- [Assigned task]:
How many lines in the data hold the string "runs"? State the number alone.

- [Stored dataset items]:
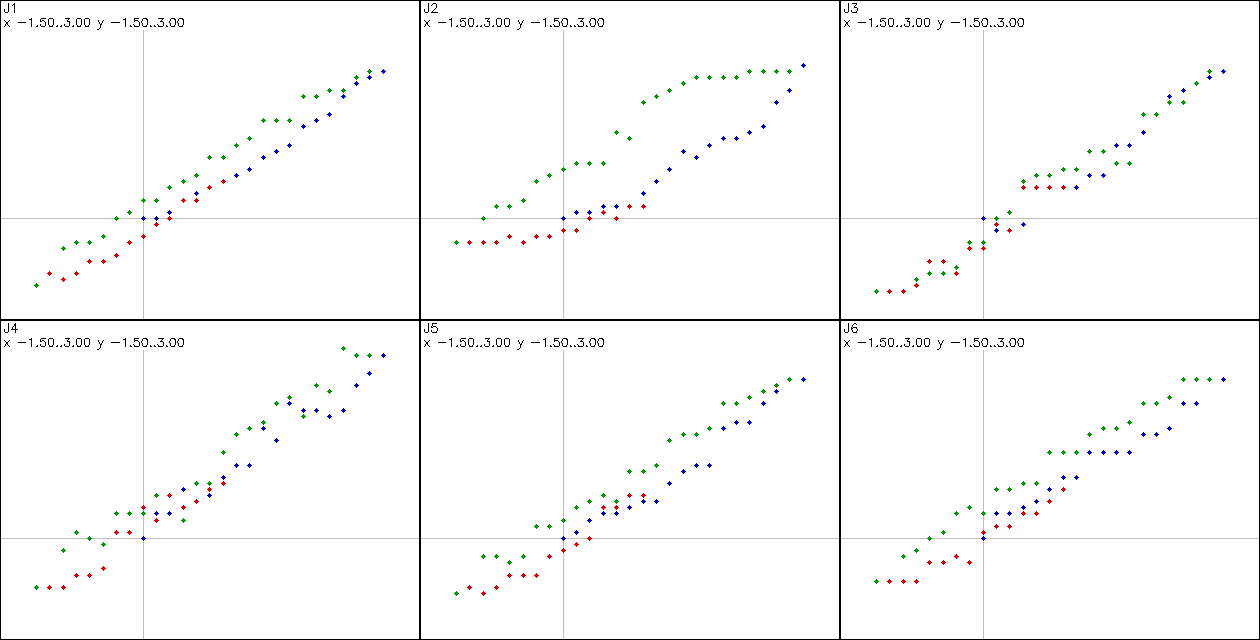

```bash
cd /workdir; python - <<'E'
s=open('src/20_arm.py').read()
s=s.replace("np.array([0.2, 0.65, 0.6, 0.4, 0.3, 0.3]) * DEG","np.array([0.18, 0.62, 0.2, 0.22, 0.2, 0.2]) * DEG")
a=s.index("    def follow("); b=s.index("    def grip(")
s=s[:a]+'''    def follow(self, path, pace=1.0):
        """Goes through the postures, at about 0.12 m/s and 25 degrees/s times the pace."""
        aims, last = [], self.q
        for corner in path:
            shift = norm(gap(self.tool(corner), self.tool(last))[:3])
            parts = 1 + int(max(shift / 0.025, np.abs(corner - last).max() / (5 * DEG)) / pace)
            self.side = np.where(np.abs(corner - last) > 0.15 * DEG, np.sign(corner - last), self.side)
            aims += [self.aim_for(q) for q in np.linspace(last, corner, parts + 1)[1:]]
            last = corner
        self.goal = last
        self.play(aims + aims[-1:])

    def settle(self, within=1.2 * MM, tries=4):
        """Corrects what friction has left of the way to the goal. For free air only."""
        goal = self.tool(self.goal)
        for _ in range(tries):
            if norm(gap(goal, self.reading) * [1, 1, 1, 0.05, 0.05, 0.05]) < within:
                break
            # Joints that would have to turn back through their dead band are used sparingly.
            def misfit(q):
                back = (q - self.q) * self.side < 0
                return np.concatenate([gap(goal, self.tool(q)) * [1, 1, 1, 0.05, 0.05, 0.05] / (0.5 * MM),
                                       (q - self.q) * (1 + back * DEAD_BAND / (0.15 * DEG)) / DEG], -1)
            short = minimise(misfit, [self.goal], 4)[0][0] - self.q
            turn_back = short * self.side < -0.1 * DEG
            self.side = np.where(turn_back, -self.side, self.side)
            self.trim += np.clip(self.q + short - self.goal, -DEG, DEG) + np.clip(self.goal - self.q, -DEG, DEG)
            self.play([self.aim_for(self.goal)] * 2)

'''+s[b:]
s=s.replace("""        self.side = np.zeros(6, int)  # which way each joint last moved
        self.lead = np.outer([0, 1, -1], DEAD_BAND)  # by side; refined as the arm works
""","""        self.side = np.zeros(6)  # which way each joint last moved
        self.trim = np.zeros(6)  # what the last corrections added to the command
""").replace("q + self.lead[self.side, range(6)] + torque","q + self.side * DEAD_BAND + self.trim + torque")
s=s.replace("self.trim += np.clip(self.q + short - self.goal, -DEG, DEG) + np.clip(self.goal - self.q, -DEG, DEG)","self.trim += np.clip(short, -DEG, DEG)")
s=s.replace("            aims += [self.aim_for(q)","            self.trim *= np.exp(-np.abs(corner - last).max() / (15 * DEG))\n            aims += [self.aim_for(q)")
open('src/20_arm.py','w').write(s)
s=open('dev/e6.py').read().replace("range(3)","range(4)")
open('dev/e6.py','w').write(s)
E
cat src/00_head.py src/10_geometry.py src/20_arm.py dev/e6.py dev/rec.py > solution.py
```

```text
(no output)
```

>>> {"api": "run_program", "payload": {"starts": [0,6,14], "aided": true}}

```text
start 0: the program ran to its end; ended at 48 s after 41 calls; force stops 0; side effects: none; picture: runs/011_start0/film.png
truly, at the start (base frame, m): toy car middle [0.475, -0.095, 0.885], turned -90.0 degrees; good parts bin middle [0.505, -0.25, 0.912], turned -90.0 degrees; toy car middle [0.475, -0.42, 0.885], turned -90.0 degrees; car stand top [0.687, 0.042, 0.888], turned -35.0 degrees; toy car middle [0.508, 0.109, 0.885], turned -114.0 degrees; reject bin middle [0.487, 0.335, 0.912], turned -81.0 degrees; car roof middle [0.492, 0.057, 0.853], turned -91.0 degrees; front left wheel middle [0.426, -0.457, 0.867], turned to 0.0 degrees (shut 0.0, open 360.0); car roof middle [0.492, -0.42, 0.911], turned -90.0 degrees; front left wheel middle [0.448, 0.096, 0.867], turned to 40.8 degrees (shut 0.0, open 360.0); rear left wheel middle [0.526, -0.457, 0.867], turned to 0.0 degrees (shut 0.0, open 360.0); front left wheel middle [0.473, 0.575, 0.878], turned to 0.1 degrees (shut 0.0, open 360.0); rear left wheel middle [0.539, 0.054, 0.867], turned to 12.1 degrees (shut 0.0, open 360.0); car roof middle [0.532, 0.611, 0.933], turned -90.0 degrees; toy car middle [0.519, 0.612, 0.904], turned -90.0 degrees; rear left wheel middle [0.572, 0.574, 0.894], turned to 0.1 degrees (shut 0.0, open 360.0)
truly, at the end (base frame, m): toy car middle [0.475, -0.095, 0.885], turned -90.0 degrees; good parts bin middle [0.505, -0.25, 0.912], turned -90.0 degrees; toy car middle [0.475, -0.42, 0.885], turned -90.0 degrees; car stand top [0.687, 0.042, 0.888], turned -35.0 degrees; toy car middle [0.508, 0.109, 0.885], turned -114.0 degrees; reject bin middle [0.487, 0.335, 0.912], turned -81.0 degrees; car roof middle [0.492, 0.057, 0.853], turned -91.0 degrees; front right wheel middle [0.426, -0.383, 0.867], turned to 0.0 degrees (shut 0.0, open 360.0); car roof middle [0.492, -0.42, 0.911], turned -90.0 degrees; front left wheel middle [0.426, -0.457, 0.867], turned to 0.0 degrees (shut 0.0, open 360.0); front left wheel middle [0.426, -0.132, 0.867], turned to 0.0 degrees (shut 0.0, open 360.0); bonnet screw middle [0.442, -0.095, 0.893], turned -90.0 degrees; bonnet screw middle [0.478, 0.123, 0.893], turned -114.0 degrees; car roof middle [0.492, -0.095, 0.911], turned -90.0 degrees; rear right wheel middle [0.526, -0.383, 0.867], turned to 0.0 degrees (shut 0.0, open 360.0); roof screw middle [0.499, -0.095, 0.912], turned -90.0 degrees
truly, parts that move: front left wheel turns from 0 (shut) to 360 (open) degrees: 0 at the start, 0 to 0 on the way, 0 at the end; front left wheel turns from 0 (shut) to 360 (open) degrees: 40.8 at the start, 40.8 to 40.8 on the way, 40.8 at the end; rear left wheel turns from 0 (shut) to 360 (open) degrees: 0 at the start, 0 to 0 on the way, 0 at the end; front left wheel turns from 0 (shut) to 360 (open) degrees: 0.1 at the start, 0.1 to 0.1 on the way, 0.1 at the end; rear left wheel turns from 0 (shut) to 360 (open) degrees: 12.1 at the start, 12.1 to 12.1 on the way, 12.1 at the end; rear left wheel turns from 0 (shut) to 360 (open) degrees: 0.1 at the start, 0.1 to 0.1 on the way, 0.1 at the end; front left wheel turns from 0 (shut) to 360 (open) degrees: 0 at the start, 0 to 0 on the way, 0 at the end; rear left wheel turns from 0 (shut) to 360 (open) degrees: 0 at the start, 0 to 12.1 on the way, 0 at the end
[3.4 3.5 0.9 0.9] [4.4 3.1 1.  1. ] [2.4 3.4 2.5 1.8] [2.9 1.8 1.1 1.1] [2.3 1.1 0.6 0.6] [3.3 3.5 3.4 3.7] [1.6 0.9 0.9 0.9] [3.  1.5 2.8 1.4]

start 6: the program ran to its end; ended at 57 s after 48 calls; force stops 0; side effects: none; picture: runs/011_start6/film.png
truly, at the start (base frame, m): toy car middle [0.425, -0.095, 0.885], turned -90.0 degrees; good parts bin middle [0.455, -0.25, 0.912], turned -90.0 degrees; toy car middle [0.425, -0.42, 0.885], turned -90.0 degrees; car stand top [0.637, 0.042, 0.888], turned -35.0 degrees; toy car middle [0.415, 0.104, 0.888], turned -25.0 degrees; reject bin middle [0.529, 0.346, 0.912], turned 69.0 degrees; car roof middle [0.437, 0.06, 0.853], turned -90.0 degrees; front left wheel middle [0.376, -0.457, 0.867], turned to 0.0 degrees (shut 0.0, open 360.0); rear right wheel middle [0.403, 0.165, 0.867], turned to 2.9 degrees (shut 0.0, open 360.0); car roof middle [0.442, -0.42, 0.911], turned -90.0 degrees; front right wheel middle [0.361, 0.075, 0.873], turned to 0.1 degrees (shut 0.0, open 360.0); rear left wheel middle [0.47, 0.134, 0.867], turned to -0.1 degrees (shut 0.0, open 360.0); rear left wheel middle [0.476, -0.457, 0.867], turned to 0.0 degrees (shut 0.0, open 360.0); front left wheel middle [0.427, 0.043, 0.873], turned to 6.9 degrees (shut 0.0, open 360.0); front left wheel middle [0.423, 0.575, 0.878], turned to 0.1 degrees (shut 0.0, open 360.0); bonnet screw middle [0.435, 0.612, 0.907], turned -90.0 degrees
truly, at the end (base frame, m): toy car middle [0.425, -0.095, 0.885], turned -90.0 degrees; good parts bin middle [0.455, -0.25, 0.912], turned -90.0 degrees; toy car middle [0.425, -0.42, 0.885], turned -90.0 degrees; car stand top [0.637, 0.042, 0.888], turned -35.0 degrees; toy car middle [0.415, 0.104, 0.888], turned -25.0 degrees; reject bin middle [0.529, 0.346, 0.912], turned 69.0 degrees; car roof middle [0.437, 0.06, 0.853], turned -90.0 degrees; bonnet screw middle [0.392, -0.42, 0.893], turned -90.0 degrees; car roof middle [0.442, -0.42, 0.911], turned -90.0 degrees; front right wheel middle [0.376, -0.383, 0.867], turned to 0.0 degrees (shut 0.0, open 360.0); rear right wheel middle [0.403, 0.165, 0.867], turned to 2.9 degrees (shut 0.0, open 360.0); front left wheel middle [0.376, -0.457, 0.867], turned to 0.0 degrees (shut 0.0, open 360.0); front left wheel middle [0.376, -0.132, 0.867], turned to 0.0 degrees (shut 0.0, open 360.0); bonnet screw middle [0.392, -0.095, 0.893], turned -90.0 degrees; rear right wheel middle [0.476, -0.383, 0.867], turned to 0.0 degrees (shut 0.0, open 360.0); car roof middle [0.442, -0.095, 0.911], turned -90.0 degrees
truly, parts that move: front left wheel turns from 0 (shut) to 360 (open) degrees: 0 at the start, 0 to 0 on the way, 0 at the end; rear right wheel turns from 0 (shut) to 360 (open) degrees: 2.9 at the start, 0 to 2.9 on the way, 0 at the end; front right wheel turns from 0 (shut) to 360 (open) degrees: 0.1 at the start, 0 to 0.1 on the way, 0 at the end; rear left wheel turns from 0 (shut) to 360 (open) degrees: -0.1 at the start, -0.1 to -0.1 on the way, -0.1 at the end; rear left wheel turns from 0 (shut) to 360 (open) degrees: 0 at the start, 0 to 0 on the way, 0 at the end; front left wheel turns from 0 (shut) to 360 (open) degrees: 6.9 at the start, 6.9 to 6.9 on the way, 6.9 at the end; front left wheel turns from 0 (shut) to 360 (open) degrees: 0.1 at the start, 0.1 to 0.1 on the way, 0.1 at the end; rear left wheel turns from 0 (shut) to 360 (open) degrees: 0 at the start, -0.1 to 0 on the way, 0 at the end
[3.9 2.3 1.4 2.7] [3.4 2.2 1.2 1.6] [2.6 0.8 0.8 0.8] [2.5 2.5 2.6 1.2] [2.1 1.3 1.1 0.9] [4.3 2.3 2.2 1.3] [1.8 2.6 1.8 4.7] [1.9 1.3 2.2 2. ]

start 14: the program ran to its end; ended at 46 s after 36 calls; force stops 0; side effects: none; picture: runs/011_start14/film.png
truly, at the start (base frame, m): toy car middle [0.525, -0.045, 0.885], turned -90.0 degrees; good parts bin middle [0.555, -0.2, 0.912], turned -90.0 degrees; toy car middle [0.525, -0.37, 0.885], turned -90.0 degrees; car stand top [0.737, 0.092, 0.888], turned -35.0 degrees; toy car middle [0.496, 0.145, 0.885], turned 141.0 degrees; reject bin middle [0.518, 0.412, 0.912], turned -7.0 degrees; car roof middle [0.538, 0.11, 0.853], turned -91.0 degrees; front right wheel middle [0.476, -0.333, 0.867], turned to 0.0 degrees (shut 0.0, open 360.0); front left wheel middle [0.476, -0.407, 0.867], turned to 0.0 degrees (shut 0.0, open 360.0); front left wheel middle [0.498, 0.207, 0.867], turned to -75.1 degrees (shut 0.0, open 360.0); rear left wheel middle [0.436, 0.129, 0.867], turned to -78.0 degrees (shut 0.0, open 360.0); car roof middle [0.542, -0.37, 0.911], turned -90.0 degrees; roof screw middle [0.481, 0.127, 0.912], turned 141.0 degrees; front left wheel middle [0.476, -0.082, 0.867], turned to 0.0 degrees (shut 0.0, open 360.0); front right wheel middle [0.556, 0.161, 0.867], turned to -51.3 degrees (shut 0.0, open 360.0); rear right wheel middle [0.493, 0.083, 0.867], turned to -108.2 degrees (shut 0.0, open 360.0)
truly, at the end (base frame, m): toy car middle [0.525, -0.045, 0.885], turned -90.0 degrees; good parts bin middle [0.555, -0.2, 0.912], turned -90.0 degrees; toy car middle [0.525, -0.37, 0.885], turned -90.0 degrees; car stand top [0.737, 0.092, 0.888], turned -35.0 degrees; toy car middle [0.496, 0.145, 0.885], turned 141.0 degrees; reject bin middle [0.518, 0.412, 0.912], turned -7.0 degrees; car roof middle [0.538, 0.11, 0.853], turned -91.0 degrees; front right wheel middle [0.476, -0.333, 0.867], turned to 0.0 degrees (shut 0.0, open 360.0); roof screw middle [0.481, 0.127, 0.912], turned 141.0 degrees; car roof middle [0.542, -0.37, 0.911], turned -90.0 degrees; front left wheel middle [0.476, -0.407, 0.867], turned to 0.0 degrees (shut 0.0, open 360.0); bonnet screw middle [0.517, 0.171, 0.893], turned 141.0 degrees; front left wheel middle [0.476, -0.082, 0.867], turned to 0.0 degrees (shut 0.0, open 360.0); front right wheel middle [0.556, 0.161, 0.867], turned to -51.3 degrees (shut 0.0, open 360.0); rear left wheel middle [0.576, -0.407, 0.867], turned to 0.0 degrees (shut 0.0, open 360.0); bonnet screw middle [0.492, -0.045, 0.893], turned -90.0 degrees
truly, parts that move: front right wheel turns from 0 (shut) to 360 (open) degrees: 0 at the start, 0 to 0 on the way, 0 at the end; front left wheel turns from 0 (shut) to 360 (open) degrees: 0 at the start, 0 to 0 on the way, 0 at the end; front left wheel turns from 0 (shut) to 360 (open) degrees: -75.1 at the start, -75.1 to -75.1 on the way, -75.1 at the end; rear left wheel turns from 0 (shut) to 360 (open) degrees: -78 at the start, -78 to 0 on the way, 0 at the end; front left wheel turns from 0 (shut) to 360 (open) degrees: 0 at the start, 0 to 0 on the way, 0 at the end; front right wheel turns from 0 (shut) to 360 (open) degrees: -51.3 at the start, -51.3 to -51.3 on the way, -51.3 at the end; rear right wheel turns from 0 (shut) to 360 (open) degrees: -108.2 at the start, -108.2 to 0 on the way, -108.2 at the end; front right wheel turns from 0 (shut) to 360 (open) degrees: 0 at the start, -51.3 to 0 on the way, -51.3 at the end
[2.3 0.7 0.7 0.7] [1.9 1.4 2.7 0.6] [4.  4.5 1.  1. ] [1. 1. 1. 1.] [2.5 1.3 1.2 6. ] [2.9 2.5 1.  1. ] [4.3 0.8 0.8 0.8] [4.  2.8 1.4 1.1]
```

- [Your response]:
3